BGE 94 III 46
 
10. Entscheid vom 29. Februar 1968 i.S. Frédéric.
 
Regeste
Rekurs an das Bundesgericht. Voraussetzungen, unter denen vor Bundesgericht neue Tatsachen vorgebracht werden können (Art. 79 Abs. 1 Satz 2 OG).
 
Sachverhalt
Am 1. Dezember 1967 eröffnete das Handelsgericht von La Rochelle über den französischen Staatsangehörigen Robert Frédéric den Konkurs. Am 12. Januar 1968 erwirkte Edmond J. Hirschler, Lausanne, beim Gerichtspräsidenten IV von Bern gegen Frédéric für eine schliesslich auf 173 000 Schweizerfranken bezifferte Forderung einen Arrestbefehl, der als Arrestgegenstände die Guthaben und Vermögenswerte des Schuldners bei der Schweiz. Bankgesellschaft in Bern, insbesondere das Konto Nr. 200 150, nannte. Das Betreibungsamt Bern vollzog diesen Befehl am gleichen Tage.

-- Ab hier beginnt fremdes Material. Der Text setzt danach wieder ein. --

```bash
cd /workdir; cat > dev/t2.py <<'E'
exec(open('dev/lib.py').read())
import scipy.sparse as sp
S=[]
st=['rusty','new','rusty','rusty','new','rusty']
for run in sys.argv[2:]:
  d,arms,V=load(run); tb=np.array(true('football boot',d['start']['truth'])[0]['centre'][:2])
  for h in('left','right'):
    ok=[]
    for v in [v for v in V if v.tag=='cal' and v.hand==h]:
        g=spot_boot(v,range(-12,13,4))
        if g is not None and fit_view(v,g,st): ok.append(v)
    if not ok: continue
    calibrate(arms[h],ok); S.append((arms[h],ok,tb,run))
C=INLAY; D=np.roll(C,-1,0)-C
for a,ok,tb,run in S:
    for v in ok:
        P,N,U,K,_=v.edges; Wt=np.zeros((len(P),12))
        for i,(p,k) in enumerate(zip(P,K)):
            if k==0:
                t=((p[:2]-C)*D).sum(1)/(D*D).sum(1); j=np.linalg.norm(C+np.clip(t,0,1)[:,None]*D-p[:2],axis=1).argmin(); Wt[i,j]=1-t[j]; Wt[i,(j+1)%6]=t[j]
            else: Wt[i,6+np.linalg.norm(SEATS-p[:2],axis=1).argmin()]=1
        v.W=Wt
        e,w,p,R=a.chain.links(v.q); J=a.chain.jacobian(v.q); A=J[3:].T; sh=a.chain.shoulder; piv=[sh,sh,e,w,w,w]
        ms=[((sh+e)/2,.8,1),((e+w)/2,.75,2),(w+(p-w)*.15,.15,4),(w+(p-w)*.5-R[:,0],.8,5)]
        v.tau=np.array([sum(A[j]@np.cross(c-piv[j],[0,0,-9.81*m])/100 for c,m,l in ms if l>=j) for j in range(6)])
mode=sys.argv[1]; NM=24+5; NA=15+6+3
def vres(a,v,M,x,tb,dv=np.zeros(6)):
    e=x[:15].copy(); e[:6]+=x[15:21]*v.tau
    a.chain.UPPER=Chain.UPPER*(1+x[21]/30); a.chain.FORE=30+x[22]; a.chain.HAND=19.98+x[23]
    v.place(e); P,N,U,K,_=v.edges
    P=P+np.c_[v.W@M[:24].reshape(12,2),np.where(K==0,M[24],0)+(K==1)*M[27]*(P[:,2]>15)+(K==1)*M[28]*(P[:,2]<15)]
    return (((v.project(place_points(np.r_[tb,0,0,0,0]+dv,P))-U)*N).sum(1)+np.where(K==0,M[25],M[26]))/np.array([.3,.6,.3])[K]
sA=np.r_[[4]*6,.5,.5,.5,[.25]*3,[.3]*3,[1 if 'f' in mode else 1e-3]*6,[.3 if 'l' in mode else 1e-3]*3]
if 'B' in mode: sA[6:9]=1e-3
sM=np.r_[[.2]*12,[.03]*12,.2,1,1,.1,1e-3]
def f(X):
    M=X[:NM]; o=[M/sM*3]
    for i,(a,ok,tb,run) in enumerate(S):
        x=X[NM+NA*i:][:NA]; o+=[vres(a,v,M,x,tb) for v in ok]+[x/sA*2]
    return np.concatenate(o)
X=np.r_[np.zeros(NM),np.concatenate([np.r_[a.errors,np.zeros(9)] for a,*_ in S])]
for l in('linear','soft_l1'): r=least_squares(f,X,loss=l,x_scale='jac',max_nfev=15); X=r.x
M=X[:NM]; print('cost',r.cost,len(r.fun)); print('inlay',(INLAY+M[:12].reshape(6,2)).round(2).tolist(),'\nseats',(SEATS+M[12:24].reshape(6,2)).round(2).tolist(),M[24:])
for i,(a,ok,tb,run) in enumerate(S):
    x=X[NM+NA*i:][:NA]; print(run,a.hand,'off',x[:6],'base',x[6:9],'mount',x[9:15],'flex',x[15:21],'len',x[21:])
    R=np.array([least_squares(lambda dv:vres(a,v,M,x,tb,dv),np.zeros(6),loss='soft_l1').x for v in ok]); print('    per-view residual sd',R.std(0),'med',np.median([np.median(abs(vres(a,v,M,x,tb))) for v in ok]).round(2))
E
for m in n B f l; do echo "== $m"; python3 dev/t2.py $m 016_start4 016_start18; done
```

Die Beschwerde, mit welcher der Schuldner die Aufhebung des - nach seiner Auffassung gegen den Gerichtsstandsvertrag mit Frankreich verstossenden - Arrestvollzugs verlangte, wurde von der kantonalen Aufsichtsbehörde am 13. Februar 1968 abgewiesen, weil das Konkurserkenntnis in der Schweiz noch nicht als vollziehbar erklärt worden sei.
Diesen Entscheid hat der Schuldner an das Bundesgericht weitergezogen. Er hält an seinem Beschwerdeantrag fest. In einer (noch innert der Rekursfrist eingereichten) Nachtragseingabe bringt er vor, der Anwalt der französischen Konkursverwalter habe mit Eingabe an den Appellationshof des Kantons Bern vom 12. Februar 1968 die Vollziehbarerklärung des französischen Konkurserkenntnisses verlangt.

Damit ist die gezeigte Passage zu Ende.